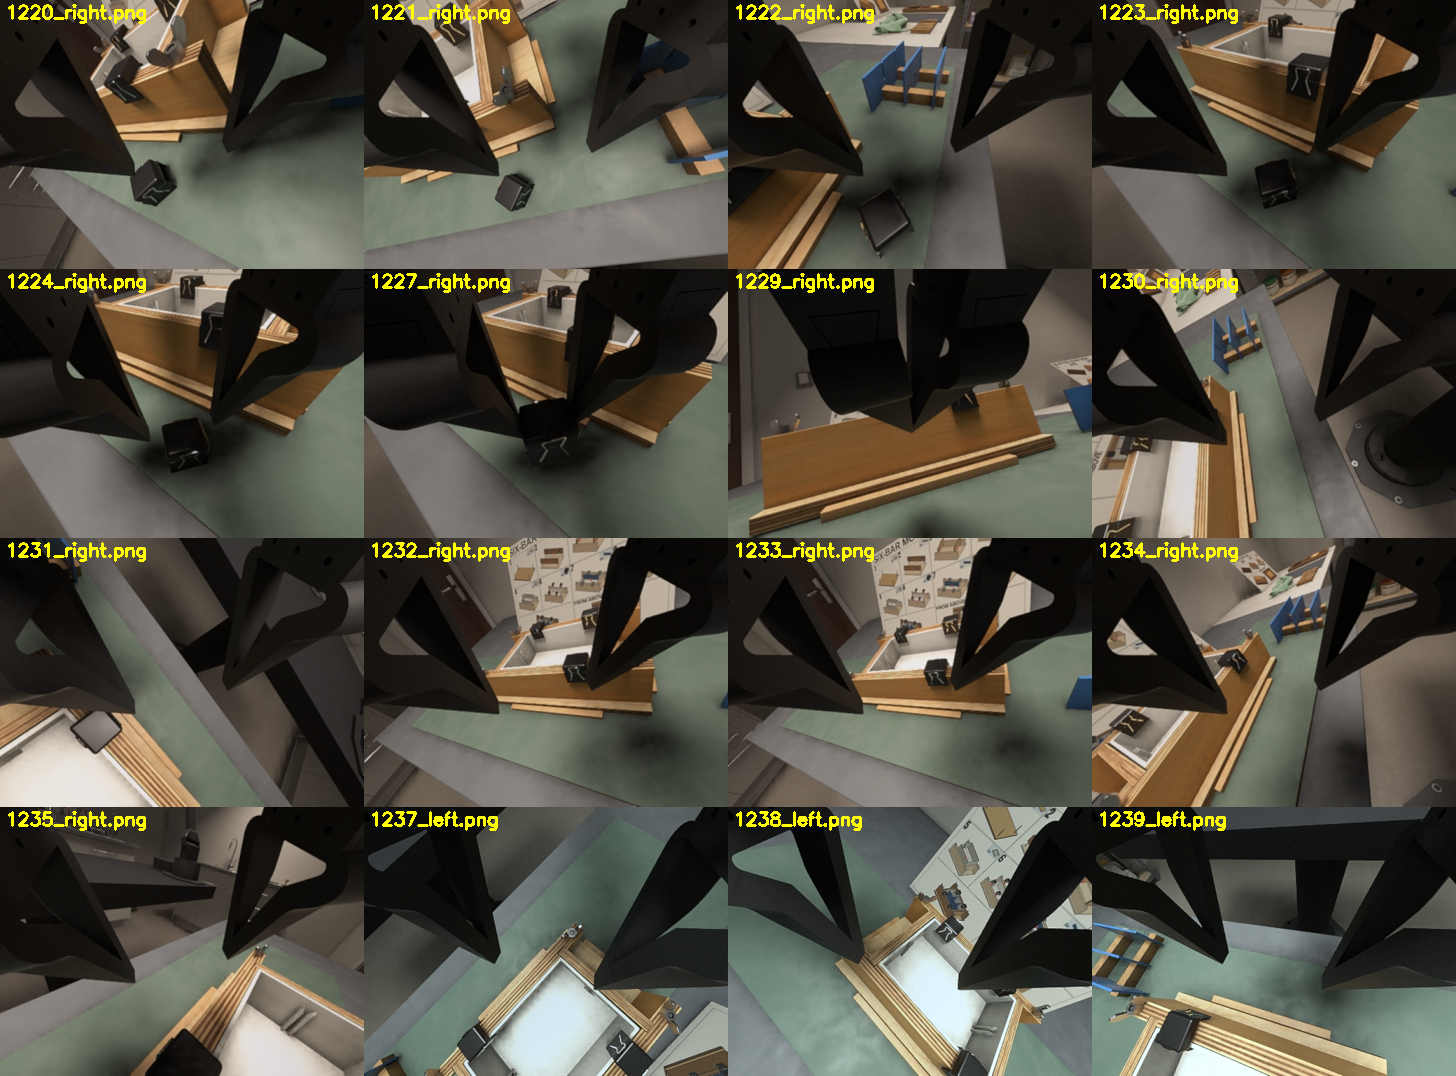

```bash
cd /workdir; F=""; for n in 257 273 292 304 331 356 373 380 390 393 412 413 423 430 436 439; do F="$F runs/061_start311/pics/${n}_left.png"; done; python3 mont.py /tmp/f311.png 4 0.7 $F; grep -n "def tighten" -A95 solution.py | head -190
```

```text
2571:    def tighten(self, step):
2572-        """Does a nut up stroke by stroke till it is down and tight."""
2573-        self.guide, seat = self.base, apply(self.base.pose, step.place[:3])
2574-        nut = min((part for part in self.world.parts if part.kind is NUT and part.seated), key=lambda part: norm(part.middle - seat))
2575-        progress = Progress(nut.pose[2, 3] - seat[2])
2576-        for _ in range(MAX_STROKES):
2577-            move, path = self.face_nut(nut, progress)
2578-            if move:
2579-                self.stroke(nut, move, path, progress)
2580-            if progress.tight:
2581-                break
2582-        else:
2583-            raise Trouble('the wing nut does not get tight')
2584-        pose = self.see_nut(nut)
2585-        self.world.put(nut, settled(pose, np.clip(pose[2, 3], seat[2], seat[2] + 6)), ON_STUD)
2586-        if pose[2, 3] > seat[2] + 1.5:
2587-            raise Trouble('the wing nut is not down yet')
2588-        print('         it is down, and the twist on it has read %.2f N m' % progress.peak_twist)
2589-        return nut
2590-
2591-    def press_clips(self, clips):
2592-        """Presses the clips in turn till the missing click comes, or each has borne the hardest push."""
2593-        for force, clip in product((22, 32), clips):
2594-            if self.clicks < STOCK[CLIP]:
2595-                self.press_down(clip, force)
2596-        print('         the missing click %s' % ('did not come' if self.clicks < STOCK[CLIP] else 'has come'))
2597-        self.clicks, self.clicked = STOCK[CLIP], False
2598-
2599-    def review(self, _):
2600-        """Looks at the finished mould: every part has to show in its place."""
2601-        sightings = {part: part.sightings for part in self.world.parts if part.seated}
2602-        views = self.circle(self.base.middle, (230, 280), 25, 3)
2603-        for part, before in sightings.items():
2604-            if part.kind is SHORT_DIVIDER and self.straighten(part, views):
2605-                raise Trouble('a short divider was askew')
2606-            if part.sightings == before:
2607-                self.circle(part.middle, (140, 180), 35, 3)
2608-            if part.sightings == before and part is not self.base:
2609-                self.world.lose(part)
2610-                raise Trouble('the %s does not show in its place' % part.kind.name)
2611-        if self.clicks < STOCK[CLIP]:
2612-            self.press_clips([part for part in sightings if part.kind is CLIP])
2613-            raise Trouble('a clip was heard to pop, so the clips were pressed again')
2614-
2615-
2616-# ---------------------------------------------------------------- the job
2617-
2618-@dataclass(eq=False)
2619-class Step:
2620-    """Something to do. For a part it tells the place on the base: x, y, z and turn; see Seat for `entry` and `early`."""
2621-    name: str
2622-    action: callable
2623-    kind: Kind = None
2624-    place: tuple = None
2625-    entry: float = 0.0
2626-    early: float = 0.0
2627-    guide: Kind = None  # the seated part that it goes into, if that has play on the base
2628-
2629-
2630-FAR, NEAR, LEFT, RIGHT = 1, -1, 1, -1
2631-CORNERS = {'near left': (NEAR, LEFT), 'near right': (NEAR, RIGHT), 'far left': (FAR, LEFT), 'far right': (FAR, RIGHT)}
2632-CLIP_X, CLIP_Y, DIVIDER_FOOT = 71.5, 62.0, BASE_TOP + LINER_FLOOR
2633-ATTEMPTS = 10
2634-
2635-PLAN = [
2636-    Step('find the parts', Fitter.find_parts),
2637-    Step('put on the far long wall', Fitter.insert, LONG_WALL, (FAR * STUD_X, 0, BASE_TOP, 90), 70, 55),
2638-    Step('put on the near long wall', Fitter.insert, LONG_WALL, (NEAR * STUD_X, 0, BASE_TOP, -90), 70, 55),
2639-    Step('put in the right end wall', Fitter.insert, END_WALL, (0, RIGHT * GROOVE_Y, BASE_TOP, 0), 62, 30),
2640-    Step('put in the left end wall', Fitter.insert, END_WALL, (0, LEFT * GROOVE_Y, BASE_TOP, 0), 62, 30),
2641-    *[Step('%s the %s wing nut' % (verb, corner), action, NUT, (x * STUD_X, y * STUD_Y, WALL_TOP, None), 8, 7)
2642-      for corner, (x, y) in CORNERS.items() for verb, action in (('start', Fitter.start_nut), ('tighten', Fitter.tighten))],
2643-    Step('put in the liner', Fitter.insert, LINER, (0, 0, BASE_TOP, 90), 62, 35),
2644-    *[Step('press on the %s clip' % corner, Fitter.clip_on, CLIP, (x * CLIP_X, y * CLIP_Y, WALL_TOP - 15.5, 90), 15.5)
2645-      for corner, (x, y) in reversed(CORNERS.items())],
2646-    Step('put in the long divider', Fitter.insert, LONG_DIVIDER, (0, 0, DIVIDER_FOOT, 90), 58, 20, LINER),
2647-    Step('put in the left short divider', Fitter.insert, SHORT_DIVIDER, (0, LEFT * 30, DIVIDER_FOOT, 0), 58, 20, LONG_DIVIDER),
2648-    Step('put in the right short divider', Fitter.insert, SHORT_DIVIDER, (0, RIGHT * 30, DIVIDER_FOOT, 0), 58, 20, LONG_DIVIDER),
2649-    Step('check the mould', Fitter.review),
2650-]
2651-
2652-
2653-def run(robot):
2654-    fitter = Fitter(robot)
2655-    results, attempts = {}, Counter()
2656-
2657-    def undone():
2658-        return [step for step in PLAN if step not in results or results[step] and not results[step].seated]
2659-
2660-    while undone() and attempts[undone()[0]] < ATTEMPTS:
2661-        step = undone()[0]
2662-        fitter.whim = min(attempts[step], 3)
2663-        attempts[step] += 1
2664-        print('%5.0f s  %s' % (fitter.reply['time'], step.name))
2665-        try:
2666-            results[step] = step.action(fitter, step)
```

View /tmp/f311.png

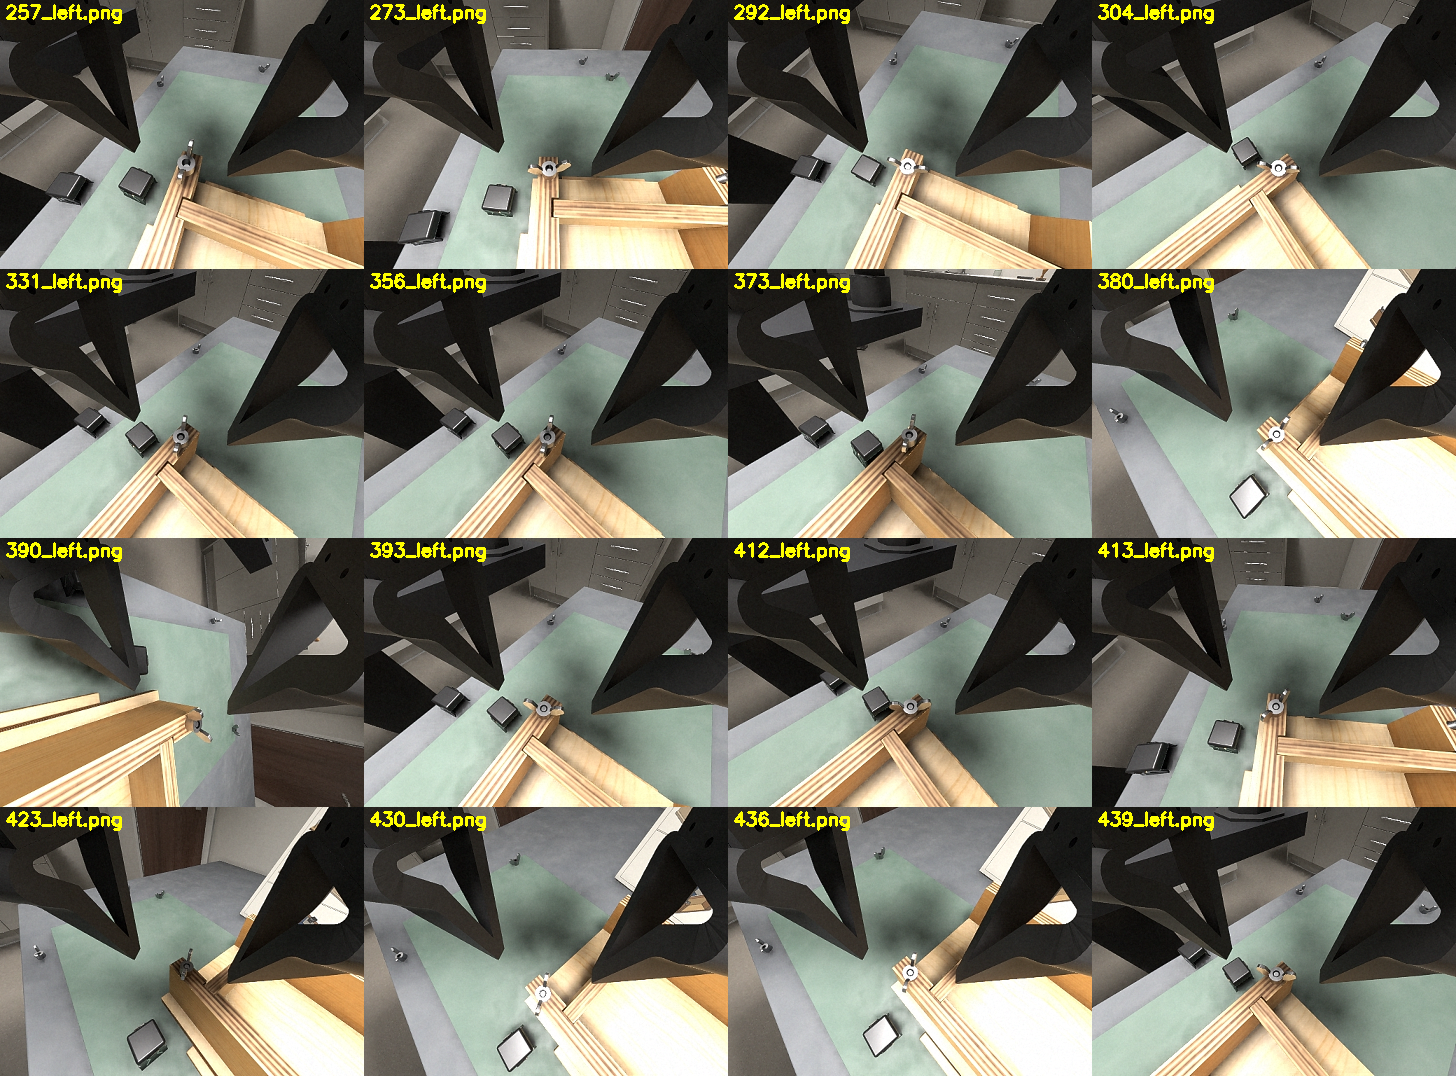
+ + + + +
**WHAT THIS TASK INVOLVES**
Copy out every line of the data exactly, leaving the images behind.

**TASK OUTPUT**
```bash
cd /workdir; F=""; for n in 257 273 292 304 331 356 373 380 390 393 412 413 423 430 436 439; do F="$F runs/061_start311/pics/${n}_left.png"; done; python3 mont.py /tmp/f311.png 4 0.7 $F; grep -n "def tighten" -A95 solution.py | head -190
```

```text
2571:    def tighten(self, step):
2572-        """Does a nut up stroke by stroke till it is down and tight."""
2573-        self.guide, seat = self.base, apply(self.base.pose, step.place[:3])
2574-        nut = min((part for part in self.world.parts if part.kind is NUT and part.seated), key=lambda part: norm(part.middle - seat))
2575-        progress = Progress(nut.pose[2, 3] - seat[2])
2576-        for _ in range(MAX_STROKES):
2577-            move, path = self.face_nut(nut, progress)
2578-            if move:
2579-                self.stroke(nut, move, path, progress)
2580-            if progress.tight:
2581-                break
2582-        else:
2583-            raise Trouble('the wing nut does not get tight')
2584-        pose = self.see_nut(nut)
2585-        self.world.put(nut, settled(pose, np.clip(pose[2, 3], seat[2], seat[2] + 6)), ON_STUD)
2586-        if pose[2, 3] > seat[2] + 1.5:
2587-            raise Trouble('the wing nut is not down yet')
2588-        print('         it is down, and the twist on it has read %.2f N m' % progress.peak_twist)
2589-        return nut
2590-
2591-    def press_clips(self, clips):
2592-        """Presses the clips in turn till the missing click comes, or each has borne the hardest push."""
2593-        for force, clip in product((22, 32), clips):
2594-            if self.clicks < STOCK[CLIP]:
2595-                self.press_down(clip, force)
2596-        print('         the missing click %s' % ('did not come' if self.clicks < STOCK[CLIP] else 'has come'))
2597-        self.clicks, self.clicked = STOCK[CLIP], False
2598-
2599-    def review(self, _):
2600-        """Looks at the finished mould: every part has to show in its place."""
2601-        sightings = {part: part.sightings for part in self.world.parts if part.seated}
2602-        views = self.circle(self.base.middle, (230, 280), 25, 3)
2603-        for part, before in sightings.items():
2604-            if part.kind is SHORT_DIVIDER and self.straighten(part, views):
2605-                raise Trouble('a short divider was askew')
2606-            if part.sightings == before:
2607-                self.circle(part.middle, (140, 180), 35, 3)
2608-            if part.sightings == before and part is not self.base:
2609-                self.world.lose(part)
2610-                raise Trouble('the %s does not show in its place' % part.kind.name)
2611-        if self.clicks < STOCK[CLIP]:
2612-            self.press_clips([part for part in sightings if part.kind is CLIP])
2613-            raise Trouble('a clip was heard to pop, so the clips were pressed again')
2614-
2615-
2616-# ---------------------------------------------------------------- the job
2617-
2618-@dataclass(eq=False)
2619-class Step:
2620-    """Something to do. For a part it tells the place on the base: x, y, z and turn; see Seat for `entry` and `early`."""
2621-    name: str
2622-    action: callable
2623-    kind: Kind = None
2624-    place: tuple = None
2625-    entry: float = 0.0
2626-    early: float = 0.0
2627-    guide: Kind = None  # the seated part that it goes into, if that has play on the base
2628-
2629-
2630-FAR, NEAR, LEFT, RIGHT = 1, -1, 1, -1
2631-CORNERS = {'near left': (NEAR, LEFT), 'near right': (NEAR, RIGHT), 'far left': (FAR, LEFT), 'far right': (FAR, RIGHT)}
2632-CLIP_X, CLIP_Y, DIVIDER_FOOT = 71.5, 62.0, BASE_TOP + LINER_FLOOR
2633-ATTEMPTS = 10
2634-
2635-PLAN = [
2636-    Step('find the parts', Fitter.find_parts),
2637-    Step('put on the far long wall', Fitter.insert, LONG_WALL, (FAR * STUD_X, 0, BASE_TOP, 90), 70, 55),
2638-    Step('put on the near long wall', Fitter.insert, LONG_WALL, (NEAR * STUD_X, 0, BASE_TOP, -90), 70, 55),
2639-    Step('put in the right end wall', Fitter.insert, END_WALL, (0, RIGHT * GROOVE_Y, BASE_TOP, 0), 62, 30),
2640-    Step('put in the left end wall', Fitter.insert, END_WALL, (0, LEFT * GROOVE_Y, BASE_TOP, 0), 62, 30),
2641-    *[Step('%s the %s wing nut' % (verb, corner), action, NUT, (x * STUD_X, y * STUD_Y, WALL_TOP, None), 8, 7)
2642-      for corner, (x, y) in CORNERS.items() for verb, action in (('start', Fitter.start_nut), ('tighten', Fitter.tighten))],
2643-    Step('put in the liner', Fitter.insert, LINER, (0, 0, BASE_TOP, 90), 62, 35),
2644-    *[Step('press on the %s clip' % corner, Fitter.clip_on, CLIP, (x * CLIP_X, y * CLIP_Y, WALL_TOP - 15.5, 90), 15.5)
2645-      for corner, (x, y) in reversed(CORNERS.items())],
2646-    Step('put in the long divider', Fitter.insert, LONG_DIVIDER, (0, 0, DIVIDER_FOOT, 90), 58, 20, LINER),
2647-    Step('put in the left short divider', Fitter.insert, SHORT_DIVIDER, (0, LEFT * 30, DIVIDER_FOOT, 0), 58, 20, LONG_DIVIDER),
2648-    Step('put in the right short divider', Fitter.insert, SHORT_DIVIDER, (0, RIGHT * 30, DIVIDER_FOOT, 0), 58, 20, LONG_DIVIDER),
2649-    Step('check the mould', Fitter.review),
2650-]
2651-
2652-
2653-def run(robot):
2654-    fitter = Fitter(robot)
2655-    results, attempts = {}, Counter()
2656-
2657-    def undone():
2658-        return [step for step in PLAN if step not in results or results[step] and not results[step].seated]
2659-
2660-    while undone() and attempts[undone()[0]] < ATTEMPTS:
2661-        step = undone()[0]
2662-        fitter.whim = min(attempts[step], 3)
2663-        attempts[step] += 1
2664-        print('%5.0f s  %s' % (fitter.reply['time'], step.name))
2665-        try:
2666-            results[step] = step.action(fitter, step)
```

View /tmp/f311.png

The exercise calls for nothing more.